Por: Camila Gomes Victorino


Se você é vegana ou vegano ou apenas está curiosa(o) sobre o assunto, é possível que alguns limites dentro do veganismo tenham sido encontrados. De fato, viver em uma sociedade moderna totalmente dependente da exploração animal (veja texto: “O veganismo é o boicote universal?”) faz com que a maioria dos produtos comercializados atuais apresentem algum derivado de origem animal e, nem todos são viavelmente boicotáveis pelo vegano ou vegana mais assíduo. Entre eles, eu poderia citar os pneus de carro, bicicleta ou ônibus, que utilizam ácido esteárico provindo de derivados animais, ou podemos ir ainda mais longe e perceber que a própria agricultura usa insumos animais, principalmente a agricultura orgânica, para o plantio de vegetais (esterco de galinha, na maioria dos casos).
Os limites do veganismo existem, mas não fazem diferença para a libertação dos animais

É contando com os infindáveis produtos de difícil boicote, que uma grande maioria de pessoas ativistas, mesmo sabendo da exploração e violência por trás de seus hábitos alimentares, não se tornam veganos. Afirmam eles que o veganismo é por si só um movimento contraditório e até hipócrita porque é impossível viver em uma sociedade em que o uso de animais ou seus derivados seja deixado de lado e que mesmo no caso da permacultura, ainda assim precisaríamos de alguns animais de criação.
Eu acredito que existem sim muitos limites no veganismo, mas é muito cômoda a ideia de que, se não é perfeito, então melhor manter a exploração animal e comer logo um bife orgânico. De fato, depois do veganismo ter sido cultivado por décadas e décadas, sua semente cresceu no mundo de maneira tão exponencial que aqueles limites que pareciam sem solução alguma, agora começam a ser resolvidos e justamente por pessoas que continuaram a acreditar que um mundo sem exploração animal é sim possível e só depende da inventividade do ser humano. 

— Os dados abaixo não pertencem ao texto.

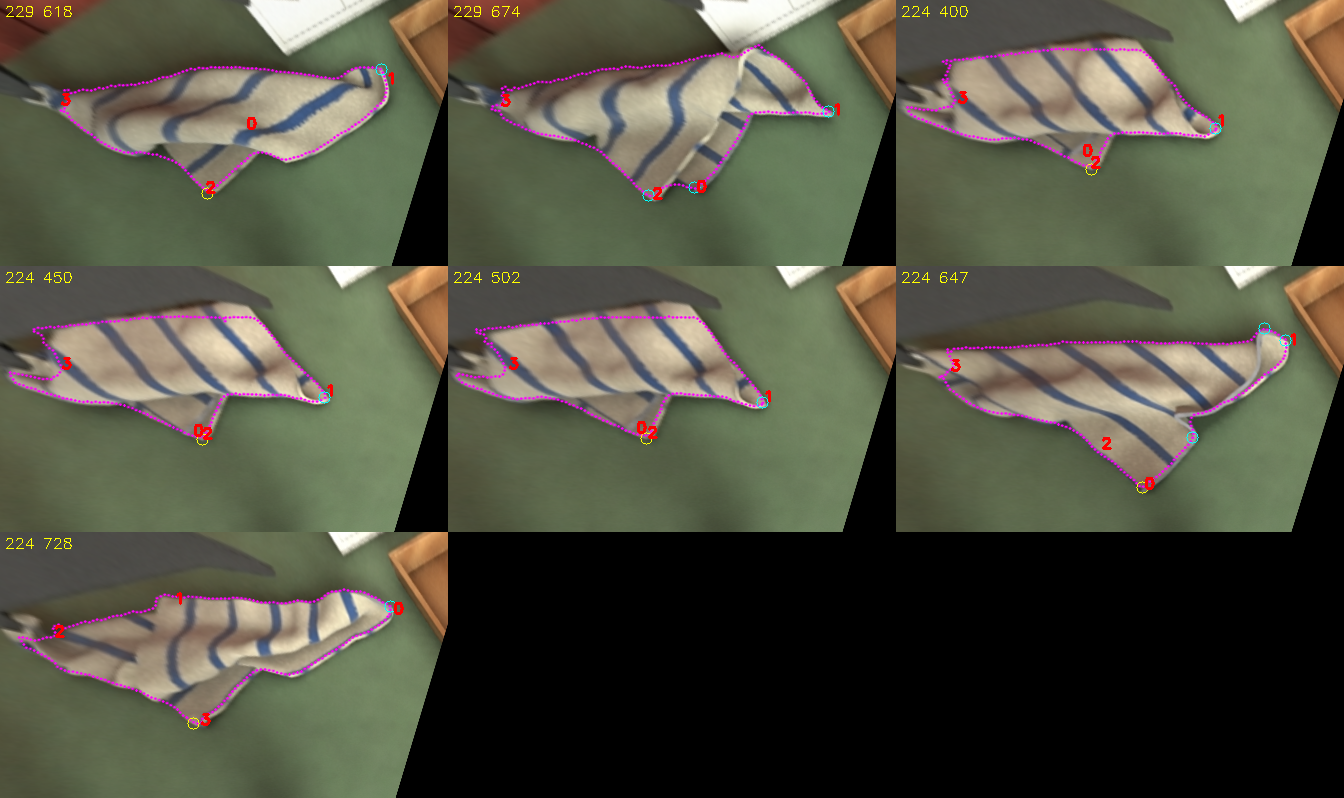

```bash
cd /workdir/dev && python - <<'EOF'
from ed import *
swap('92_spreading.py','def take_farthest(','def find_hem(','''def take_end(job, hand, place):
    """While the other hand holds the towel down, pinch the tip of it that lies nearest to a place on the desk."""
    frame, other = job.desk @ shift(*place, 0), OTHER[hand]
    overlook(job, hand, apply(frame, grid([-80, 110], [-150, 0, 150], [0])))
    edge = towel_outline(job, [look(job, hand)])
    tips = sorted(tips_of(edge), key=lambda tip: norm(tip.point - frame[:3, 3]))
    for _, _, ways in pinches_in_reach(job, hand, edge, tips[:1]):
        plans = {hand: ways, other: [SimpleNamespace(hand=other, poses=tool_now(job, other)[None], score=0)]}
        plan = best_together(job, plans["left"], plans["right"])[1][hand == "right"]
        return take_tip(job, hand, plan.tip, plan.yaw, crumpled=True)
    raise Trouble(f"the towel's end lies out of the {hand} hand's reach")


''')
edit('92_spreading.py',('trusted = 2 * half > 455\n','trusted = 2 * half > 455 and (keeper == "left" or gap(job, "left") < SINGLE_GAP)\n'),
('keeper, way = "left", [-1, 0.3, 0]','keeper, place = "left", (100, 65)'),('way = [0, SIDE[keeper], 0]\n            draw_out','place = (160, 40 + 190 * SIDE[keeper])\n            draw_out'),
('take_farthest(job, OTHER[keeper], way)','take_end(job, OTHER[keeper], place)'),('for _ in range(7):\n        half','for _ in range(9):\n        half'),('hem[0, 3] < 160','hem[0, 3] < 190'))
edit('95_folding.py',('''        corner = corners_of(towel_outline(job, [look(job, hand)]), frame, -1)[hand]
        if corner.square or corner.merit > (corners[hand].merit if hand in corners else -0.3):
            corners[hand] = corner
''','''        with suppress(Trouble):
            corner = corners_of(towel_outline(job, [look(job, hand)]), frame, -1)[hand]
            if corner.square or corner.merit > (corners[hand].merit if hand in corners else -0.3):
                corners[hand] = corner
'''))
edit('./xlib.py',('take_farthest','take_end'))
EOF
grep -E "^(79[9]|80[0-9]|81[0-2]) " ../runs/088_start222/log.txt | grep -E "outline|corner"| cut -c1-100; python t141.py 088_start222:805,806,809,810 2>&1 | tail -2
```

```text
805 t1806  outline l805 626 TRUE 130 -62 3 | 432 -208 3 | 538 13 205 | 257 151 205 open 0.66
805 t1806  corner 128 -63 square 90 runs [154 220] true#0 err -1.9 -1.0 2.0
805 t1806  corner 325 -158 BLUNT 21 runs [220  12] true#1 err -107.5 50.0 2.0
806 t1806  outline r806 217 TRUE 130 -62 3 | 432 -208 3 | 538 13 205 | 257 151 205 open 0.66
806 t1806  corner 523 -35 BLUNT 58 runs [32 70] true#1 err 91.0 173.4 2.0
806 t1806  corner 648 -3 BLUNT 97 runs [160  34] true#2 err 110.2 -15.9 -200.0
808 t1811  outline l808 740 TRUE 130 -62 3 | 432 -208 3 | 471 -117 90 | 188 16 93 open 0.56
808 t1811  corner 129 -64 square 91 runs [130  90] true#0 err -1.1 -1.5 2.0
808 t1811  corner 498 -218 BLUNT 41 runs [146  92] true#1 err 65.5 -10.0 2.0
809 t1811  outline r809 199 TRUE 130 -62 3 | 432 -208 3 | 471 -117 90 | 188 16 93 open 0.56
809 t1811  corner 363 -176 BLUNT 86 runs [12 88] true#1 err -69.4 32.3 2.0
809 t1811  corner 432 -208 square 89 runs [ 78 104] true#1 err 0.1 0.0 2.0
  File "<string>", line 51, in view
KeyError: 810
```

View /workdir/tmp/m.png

A agricultura orgânica e a própria permacultura nem sempre apoiam os ideais de libertação animal, mesmo sabendo de suas
consequências.

Vamos a um exemplo: a própria agricultura! Até algum tempo atrás, a agricultura orgânica era considerada tiro no pé e existia (ainda existe infelizmente) o argumento de que este modelo de agricultura não conseguiria produzir suficientemente para alimentar todos os seres humanos do planeta. Evidentemente, depois de muitos nós solucionados, notou-se que a maior parte da agricultura convencional produz vegetais para criação de animais ou para fins não alimentícios (como algodão) e não para alimentar os pobres e oprimidos. Foi assim que a agricultura orgânica começou a ganhar mais e mais terreno, mas chegou o ponto em que se notou que uma agricultura orgânica sem uso de animais seria impossível e então o veganismo seria impossível. Será?
Como nem todos caíram na lorota de que o agronegócio seria a solução para a fome do mundo, algumas pessoas começaram a usar sua inventividade e sua preocupação com os direitos dos animais para gerar técnicas de agricultura vegana e, hoje, apesar de ainda pequeno, cresce um movimento de permacultura vegana no mundo, que produz muitos alimentos, sem exploração animal, sem esterco de galinha, pó ou carvão de osso.
O movimento de permacultura e agricultura orgânica vegana é cada vez mais forte na atualidade.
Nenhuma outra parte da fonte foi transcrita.